NASA has decided to send an experimental probe to Mars. Its weight on earth is $40 kg_f$. When the probe is near the planet it will be attracted by the its gravitational field ($g_{Mars} = 3.75\ m/s^2$). Determine the parachute’s diameter so that the probe will touch Mars’ surface with a velocity of $3 m/s$ (which is equivalent of dropping the probe from 0.5 m height on Earth). ($A_{chute} = π \frac{D^2}{4}, C_D = 1.4$, the density of Mars’ atmosphere is $\frac{2}{3}$ of Earth’s).

[$C_D$ is the drag coefficient of the parachute $C_D = 1.4$ (no dimensions, dimensionless number, or clear number,) and where $A$ is the projected area of the solid on a plane perpendicular to the body’s motion.]

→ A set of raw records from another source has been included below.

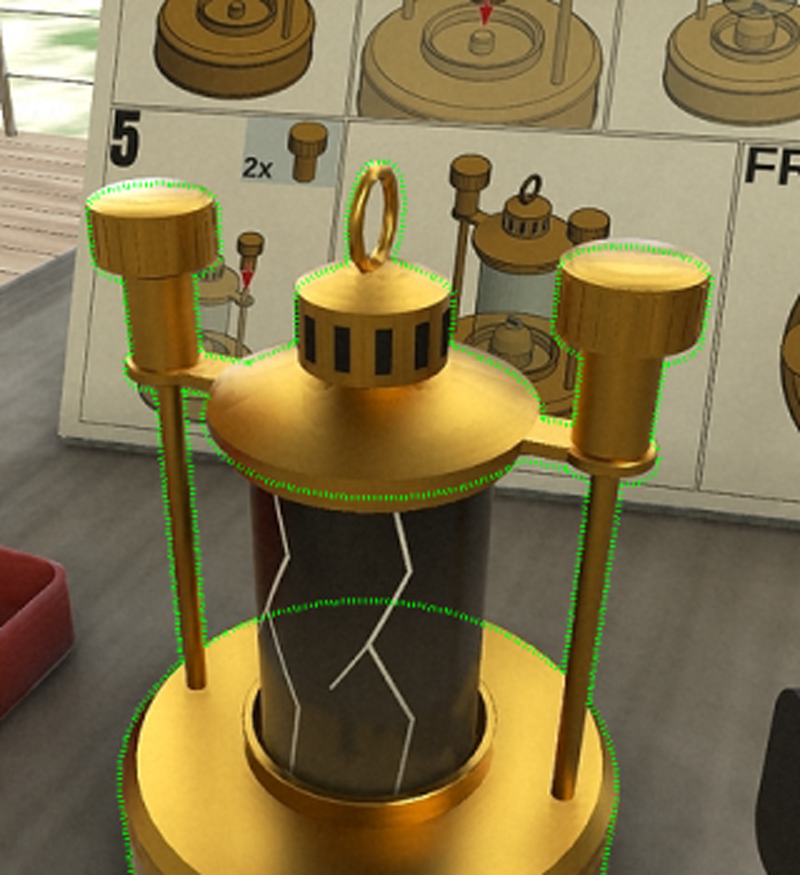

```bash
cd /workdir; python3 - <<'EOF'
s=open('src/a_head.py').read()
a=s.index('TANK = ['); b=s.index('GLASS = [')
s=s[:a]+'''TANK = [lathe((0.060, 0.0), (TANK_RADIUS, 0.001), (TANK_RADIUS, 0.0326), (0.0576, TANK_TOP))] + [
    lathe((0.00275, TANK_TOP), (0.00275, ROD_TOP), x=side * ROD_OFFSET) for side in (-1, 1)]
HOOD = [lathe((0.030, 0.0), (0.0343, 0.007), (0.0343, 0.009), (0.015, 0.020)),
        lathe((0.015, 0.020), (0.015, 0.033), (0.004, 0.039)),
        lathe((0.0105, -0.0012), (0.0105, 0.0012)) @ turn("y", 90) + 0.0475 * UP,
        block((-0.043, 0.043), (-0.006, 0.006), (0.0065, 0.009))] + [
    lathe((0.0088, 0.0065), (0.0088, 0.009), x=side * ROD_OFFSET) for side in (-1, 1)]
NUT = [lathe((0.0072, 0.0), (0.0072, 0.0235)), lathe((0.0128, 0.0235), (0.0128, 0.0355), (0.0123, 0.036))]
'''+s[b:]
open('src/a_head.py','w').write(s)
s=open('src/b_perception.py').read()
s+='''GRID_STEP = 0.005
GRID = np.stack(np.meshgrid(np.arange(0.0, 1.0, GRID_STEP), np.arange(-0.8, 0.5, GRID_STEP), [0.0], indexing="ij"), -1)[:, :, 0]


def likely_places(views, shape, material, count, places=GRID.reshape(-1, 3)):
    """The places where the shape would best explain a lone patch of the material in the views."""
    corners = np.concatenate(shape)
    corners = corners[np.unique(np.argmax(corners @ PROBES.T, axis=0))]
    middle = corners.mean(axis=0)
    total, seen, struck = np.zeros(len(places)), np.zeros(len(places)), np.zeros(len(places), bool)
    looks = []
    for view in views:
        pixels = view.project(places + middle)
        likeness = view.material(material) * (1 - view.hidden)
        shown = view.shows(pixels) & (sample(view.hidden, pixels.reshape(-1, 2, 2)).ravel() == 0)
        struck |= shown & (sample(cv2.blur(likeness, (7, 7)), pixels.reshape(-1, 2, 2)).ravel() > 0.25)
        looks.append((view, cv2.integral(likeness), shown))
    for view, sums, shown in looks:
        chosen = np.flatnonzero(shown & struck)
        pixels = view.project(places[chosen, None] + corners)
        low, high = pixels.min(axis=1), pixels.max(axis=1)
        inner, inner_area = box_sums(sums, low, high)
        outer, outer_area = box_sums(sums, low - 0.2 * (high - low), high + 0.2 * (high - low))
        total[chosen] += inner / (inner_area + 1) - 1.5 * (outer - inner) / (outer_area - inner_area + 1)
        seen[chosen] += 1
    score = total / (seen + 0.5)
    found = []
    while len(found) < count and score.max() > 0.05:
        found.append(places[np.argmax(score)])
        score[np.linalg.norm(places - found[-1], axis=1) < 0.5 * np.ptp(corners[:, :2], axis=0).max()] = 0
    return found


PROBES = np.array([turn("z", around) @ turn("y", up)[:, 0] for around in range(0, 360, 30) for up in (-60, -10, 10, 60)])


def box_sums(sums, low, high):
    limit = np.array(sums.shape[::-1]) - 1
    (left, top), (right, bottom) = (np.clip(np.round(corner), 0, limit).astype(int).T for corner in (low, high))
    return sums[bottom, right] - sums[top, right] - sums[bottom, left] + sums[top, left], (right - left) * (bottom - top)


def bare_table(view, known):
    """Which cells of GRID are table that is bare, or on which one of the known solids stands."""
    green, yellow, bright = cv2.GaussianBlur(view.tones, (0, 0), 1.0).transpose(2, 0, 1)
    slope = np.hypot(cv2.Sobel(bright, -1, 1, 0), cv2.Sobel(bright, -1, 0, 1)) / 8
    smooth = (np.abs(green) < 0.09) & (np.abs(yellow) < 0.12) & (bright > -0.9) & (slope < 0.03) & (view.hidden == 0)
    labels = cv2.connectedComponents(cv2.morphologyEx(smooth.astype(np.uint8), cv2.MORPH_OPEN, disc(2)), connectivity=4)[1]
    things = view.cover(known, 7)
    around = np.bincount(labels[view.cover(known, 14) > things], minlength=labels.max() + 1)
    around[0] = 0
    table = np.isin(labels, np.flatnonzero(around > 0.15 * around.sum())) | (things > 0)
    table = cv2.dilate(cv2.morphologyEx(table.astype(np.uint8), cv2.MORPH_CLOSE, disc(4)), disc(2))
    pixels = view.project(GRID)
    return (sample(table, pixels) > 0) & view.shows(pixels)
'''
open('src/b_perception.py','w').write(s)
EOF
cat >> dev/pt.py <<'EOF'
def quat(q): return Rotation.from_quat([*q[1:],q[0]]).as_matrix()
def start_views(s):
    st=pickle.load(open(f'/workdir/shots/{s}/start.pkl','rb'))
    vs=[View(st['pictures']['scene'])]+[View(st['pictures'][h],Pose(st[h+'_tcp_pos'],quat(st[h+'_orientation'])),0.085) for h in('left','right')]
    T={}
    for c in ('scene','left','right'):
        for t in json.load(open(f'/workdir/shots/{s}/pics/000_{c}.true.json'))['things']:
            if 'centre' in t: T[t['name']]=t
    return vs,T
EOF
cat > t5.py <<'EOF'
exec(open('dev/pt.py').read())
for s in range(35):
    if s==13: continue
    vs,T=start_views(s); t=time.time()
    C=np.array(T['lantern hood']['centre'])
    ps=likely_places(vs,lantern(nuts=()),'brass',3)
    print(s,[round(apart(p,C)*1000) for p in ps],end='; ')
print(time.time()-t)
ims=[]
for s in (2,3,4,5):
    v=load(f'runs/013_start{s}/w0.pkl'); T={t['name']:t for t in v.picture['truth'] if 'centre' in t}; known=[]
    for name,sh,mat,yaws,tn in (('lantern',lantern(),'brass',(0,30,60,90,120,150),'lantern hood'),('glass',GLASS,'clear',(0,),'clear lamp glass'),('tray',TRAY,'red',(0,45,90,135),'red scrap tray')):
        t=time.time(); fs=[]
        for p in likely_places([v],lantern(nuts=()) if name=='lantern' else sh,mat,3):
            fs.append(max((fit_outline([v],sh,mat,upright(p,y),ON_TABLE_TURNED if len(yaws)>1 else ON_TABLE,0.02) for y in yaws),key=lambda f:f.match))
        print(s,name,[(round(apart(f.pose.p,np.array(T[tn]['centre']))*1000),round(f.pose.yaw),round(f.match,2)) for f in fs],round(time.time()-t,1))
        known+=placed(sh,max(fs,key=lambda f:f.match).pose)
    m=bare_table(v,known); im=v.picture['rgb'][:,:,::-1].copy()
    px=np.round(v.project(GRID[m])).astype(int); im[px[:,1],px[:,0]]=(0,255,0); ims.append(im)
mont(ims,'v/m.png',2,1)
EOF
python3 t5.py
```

My knowledge of phyics is still at a beginner-intermediate level. I've been working on this problem for more than an hour and understand the concepts of drag coefficient, and force of a falling object. What I don't understand, and couldn't find good resources for, is how to measure the speed of a falling object attached to a parachute (aka calculate the drag the parachute has on the fall), how to figure the density of Earth's atmosphere (isn't it different everywhere?) and how to figure out what the speed of the probe would be without a parachute.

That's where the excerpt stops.